This confession scene echoes the description of the maid Adèle in Zola’s Pot-Bouille as she is giving birth. Zola’s novel, which interweaves the stories of several bourgeois families with those of the maids serving them, also casts light on how motherhood is shaped by social factors, including sexual violence and socioeconomic exploitation. Adèle expresses the same indignation as Victoire at the injustice of her situation as her pregnancy also results from the brutality of her employers: “So it wasn’t enough to be starved to death, and the dirty drudge whom everyone bullied: her masters had to get her pregnant as well! Filthy brutes! […] they had had their pleasure, while she had to suffer for it! If she went and had her baby on their doormat, that would make them take notice!” (Zola, 2020, p. 361) Adèle, however, chooses to abandon her child rather than killing it. It is historically probable as the action takes place in 1860s Paris, at the start of the gradual closure of abandonment facilities (Fuchs, 1992, p. 219). Using free indirect speech, the narration reveals Adèle’s sentiments toward her child: “Poor little thing! She didn’t want to kill it, of course!” (Zola, 2020, p. 363). This interjection “of course!” is echoed in Victoire’s confession in Peyrebrune’s novel but to express Victoire’s hatred towards her child. Contextually, Peyrebrune’s use of the motif of infanticide is fitting as it resonates deeply with the legal debates at the time the novel is published. In terms of milieu, Victoire is more isolated than Adèle who, in an urban environment, can more easily abandon her child. Finally, in Victoire la Rouge, the scene also builds an interesting climax: while Adèle giving birth is but one episode among others in Zola’s novel, Victoire’s act of infanticide marks her definitive exclusion by the rural community and a turning point in her tragic story. It thus lends greater force to Peyrebrune’s denunciation of the injustice of the 1804 law that hinders women from sharing the responsibility of their pregnancy with men.
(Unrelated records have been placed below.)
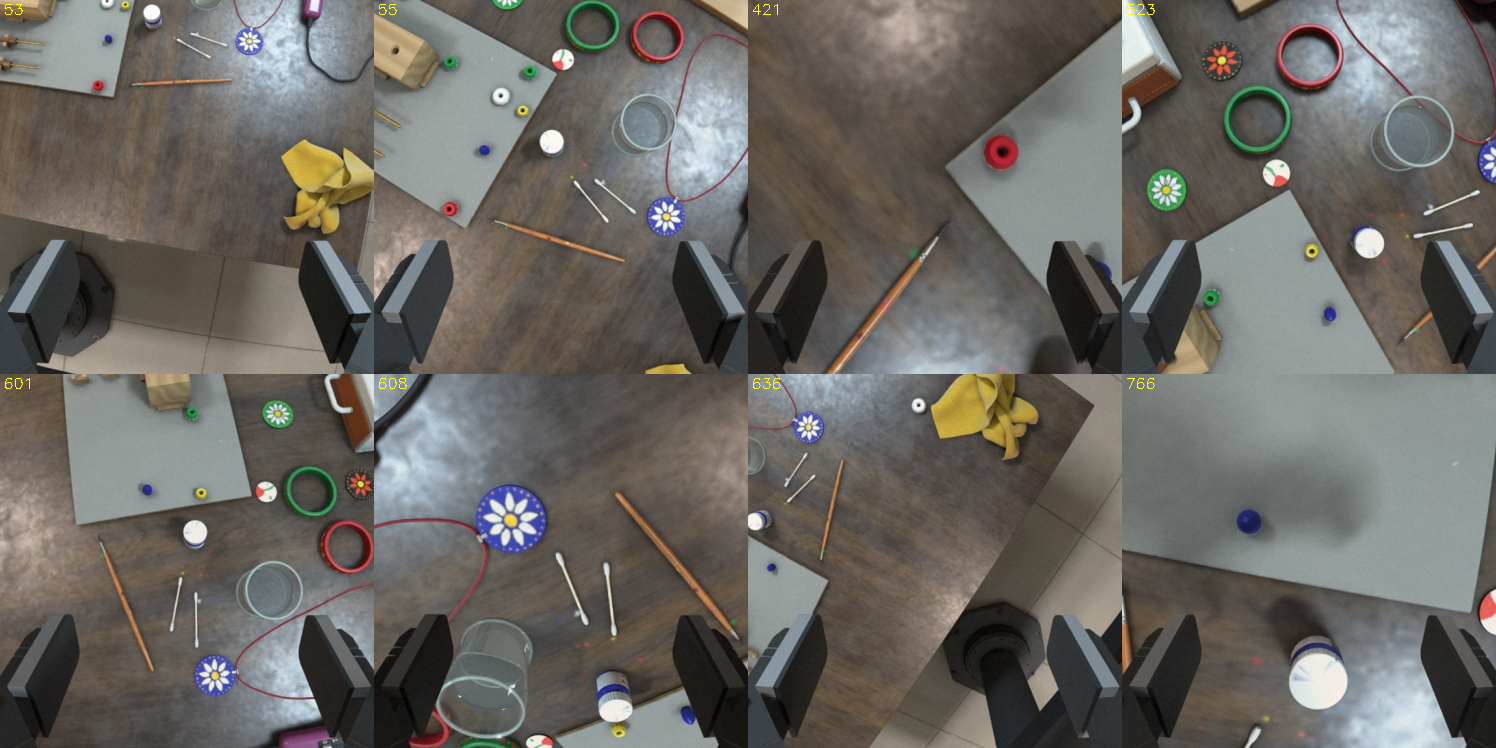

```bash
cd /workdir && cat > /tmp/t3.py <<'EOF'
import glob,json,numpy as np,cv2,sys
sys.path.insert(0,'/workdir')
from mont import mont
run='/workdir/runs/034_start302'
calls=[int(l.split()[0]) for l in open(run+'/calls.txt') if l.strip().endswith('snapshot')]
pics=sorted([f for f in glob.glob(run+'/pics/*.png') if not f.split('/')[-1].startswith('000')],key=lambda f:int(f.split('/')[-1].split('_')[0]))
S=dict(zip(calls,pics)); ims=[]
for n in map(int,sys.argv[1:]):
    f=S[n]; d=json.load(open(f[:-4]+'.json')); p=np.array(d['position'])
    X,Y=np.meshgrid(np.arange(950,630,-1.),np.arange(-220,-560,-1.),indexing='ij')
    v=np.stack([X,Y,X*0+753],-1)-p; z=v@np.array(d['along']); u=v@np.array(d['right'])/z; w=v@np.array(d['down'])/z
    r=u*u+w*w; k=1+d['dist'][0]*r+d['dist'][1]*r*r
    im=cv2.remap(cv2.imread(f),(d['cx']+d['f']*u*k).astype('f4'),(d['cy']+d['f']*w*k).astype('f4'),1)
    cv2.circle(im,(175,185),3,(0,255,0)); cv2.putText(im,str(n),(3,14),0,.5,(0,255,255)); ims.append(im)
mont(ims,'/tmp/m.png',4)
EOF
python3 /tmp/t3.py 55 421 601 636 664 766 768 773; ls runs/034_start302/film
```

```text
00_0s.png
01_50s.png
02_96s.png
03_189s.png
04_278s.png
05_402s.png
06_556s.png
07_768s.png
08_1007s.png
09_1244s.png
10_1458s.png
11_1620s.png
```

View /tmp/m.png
Peyrebrune’s use of this controversial motif subverts widely-held notions around infanticide in nineteenth-century France by portraying how Victoire’s act is not determined by some kind of instinctive bloodlust, but by her direct circumstances, her fear of being discovered and her inability to provide for the child. As Marilyn Francus observes about eighteenth-century English novels’ treatment of the motif of infanticide, Victoire la Rouge also illustrates how “as women repudiate their maternal selves or are denied their parental role, they reveal the social, economic, or psychological support required to fulfil the idealized vision of female domesticity, and that often mothers lack access to, or control over, such resources” (Francus, 2013, p. 79). Peyrebrune challenges the contemporary ideal of motherhood and the notion of “maternal instincts” by confronting them to the lived reality of vulnerable mothers.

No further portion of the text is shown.